Notre Dame knows what’s coming, whether it’s open or not.
Regardless of what defensive scheme Bob Diaco crafts for Saturday night, the Irish secondary expects the Trojans to push the ball vertically more than any opponent has all season. Not only does USC have the best receiver tandem in college football in Marqise Lee and Robert Woods, those athletes have a head coach bent on getting them the football.
Understanding how two receivers could combine for 173 catches, 2,326 yards and 24 receiving touchdowns means understanding USC’s willingness to gamble with its NFL talent.
“Half the time they’re not really open,” said cornerback Bennett Jackson. “They’re going to throw it up and they’re going to let their guys make plays. It’s going to be down to the guys back there to win the battle for the ball.”
Woods’ 12 catches for 119 yards and two touchdowns against Notre Dame last year still register with the Irish. And that makes Lee’s ascension to USC’s No. 1 target all the more remarkable.
The sophomore posted the fifth-most single-game receiving yards in NCAA history last month with 345 at Arizona. With 469 all-purpose yards in that game, Lee’s performance ranks second all-time in college football. His 408 all-purpose yards against Oregon three week ago ranks No. 16 all-time.
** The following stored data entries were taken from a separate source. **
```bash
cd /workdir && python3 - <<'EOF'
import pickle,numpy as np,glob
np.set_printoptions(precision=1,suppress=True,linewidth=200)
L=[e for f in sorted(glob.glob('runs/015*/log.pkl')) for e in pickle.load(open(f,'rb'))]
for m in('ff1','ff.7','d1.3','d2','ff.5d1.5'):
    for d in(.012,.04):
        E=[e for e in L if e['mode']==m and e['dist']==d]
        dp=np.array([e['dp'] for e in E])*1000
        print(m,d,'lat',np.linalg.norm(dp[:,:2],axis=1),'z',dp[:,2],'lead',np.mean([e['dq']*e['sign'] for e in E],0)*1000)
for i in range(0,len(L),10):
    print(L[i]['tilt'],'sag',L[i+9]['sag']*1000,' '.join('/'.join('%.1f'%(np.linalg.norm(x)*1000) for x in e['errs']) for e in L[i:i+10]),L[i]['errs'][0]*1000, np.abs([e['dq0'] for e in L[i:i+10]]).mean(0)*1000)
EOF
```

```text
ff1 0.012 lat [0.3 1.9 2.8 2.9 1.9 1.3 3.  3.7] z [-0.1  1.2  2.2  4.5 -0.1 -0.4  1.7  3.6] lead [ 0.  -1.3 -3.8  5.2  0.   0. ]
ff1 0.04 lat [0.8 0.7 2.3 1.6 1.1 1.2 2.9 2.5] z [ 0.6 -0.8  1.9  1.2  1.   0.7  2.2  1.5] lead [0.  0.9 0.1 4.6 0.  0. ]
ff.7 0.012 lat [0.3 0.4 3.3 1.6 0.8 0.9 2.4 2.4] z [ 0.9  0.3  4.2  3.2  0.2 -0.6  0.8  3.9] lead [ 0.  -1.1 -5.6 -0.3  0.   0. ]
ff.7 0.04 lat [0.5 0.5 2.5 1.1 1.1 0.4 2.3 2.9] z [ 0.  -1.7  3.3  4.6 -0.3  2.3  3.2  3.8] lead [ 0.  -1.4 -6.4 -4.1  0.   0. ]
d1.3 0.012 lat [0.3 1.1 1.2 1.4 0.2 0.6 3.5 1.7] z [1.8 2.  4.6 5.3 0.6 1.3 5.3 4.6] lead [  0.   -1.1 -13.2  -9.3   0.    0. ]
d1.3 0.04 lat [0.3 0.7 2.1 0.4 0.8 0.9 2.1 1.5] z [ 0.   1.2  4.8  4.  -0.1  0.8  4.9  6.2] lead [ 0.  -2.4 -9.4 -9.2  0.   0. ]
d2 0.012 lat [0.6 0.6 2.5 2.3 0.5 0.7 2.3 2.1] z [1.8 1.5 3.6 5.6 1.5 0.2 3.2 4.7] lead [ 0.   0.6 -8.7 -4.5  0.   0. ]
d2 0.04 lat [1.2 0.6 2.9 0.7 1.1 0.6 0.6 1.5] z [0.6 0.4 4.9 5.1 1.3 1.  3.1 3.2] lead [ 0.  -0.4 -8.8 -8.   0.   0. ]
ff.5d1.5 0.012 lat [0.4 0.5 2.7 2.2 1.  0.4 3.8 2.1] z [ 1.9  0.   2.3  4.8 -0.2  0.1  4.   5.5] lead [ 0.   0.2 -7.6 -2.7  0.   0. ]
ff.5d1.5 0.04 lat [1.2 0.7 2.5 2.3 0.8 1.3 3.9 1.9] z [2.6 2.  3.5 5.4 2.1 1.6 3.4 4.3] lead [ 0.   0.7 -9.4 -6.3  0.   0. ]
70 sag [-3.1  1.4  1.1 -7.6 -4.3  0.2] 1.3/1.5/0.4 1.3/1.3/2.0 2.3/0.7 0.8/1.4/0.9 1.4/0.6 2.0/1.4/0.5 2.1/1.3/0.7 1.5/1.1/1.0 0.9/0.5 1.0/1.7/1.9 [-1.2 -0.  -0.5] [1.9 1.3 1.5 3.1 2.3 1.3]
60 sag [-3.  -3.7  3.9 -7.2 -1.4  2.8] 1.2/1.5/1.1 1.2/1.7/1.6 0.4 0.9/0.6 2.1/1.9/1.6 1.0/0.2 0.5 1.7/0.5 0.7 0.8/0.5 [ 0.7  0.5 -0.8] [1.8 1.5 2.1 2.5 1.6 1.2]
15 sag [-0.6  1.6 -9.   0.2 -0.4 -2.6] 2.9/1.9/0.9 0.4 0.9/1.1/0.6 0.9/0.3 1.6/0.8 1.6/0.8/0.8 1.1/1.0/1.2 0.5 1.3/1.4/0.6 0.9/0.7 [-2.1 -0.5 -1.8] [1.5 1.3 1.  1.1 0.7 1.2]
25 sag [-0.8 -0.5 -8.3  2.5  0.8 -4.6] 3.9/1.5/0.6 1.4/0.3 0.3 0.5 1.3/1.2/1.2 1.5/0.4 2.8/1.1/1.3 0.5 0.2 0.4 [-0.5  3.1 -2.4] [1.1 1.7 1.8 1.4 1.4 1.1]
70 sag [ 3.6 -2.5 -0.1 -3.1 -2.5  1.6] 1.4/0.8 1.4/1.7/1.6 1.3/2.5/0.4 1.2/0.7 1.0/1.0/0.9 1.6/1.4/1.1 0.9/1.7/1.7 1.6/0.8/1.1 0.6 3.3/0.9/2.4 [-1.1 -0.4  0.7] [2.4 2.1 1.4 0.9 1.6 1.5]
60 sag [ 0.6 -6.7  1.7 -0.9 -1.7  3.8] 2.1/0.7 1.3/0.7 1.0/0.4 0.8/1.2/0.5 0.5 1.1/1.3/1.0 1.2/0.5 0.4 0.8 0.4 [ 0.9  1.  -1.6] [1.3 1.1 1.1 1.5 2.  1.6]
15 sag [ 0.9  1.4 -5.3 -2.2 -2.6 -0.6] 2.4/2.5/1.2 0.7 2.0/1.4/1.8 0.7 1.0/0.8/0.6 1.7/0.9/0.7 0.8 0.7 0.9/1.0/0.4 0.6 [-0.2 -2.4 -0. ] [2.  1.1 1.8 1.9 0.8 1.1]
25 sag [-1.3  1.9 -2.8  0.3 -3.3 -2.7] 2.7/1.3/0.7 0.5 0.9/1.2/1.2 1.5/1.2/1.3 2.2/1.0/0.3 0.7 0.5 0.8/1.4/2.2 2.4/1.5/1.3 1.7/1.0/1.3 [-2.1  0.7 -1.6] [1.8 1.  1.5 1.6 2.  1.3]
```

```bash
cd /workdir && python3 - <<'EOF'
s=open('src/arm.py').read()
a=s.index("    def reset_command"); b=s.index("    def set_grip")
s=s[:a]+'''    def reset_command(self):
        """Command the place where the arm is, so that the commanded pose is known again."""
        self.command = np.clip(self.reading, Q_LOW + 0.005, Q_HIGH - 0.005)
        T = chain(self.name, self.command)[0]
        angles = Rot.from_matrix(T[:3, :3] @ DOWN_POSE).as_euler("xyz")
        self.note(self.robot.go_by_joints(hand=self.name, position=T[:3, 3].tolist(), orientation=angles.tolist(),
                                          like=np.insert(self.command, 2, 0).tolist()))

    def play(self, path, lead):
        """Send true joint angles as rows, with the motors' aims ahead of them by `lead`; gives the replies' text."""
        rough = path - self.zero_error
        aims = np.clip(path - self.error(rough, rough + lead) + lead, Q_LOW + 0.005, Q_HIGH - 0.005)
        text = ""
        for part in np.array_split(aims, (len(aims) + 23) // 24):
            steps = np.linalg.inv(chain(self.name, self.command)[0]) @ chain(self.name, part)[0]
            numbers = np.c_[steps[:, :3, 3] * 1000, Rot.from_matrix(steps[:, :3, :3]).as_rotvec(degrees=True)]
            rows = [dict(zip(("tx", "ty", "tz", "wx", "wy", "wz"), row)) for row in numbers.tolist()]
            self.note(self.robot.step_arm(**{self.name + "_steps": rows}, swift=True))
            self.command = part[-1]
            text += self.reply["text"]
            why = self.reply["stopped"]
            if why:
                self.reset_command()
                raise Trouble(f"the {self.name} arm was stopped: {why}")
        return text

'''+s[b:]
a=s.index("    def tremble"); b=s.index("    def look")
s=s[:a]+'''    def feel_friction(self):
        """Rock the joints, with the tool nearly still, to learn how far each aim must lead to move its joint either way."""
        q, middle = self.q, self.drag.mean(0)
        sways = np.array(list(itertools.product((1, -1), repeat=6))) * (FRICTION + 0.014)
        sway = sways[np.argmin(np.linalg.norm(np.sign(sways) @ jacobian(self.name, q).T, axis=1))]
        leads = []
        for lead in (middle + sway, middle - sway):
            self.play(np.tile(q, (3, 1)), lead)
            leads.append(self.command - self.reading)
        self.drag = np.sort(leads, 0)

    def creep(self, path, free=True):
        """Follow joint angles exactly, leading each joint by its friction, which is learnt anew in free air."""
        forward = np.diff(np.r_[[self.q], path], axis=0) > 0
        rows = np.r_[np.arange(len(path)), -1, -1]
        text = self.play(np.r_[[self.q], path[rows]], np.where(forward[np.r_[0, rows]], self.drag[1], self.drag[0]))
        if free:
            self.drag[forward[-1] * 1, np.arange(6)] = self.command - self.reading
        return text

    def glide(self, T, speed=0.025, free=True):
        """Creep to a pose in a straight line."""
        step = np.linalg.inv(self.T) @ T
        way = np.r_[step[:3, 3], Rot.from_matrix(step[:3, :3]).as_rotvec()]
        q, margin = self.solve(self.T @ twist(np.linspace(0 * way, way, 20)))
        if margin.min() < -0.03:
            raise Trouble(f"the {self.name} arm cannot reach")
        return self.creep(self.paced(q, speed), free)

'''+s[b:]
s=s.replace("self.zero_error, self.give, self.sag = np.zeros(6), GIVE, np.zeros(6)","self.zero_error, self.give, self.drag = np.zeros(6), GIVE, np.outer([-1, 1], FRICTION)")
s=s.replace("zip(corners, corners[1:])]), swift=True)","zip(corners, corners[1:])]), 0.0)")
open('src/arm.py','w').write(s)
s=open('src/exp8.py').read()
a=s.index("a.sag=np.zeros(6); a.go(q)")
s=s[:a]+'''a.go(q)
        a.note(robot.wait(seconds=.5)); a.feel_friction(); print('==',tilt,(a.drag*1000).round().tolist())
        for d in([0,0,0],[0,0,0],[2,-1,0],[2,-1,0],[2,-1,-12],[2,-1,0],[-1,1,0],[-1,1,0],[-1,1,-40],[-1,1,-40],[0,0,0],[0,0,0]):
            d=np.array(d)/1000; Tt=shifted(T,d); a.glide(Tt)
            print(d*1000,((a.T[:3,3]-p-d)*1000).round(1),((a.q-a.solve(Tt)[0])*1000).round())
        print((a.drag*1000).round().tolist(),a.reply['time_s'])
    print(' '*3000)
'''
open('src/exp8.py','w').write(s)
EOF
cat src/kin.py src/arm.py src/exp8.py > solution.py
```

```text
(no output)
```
Lee’s 14 receiving touchdowns average 36.6 yards in distance, which is where he’ll butt heads with Notre Dame. The Irish have allowed just one 40-yard completion to a receiver all season, against Navy in the opener.
Notre Dame’s big play pass defense has improved every year under Diaco. The Irish allowed 36 explosive pass plays in his first year in South Bend, those plays defined as completions of at least 20 yards. That number dropped to 27 explosives last season. It’s at 20 this year with two games remaining.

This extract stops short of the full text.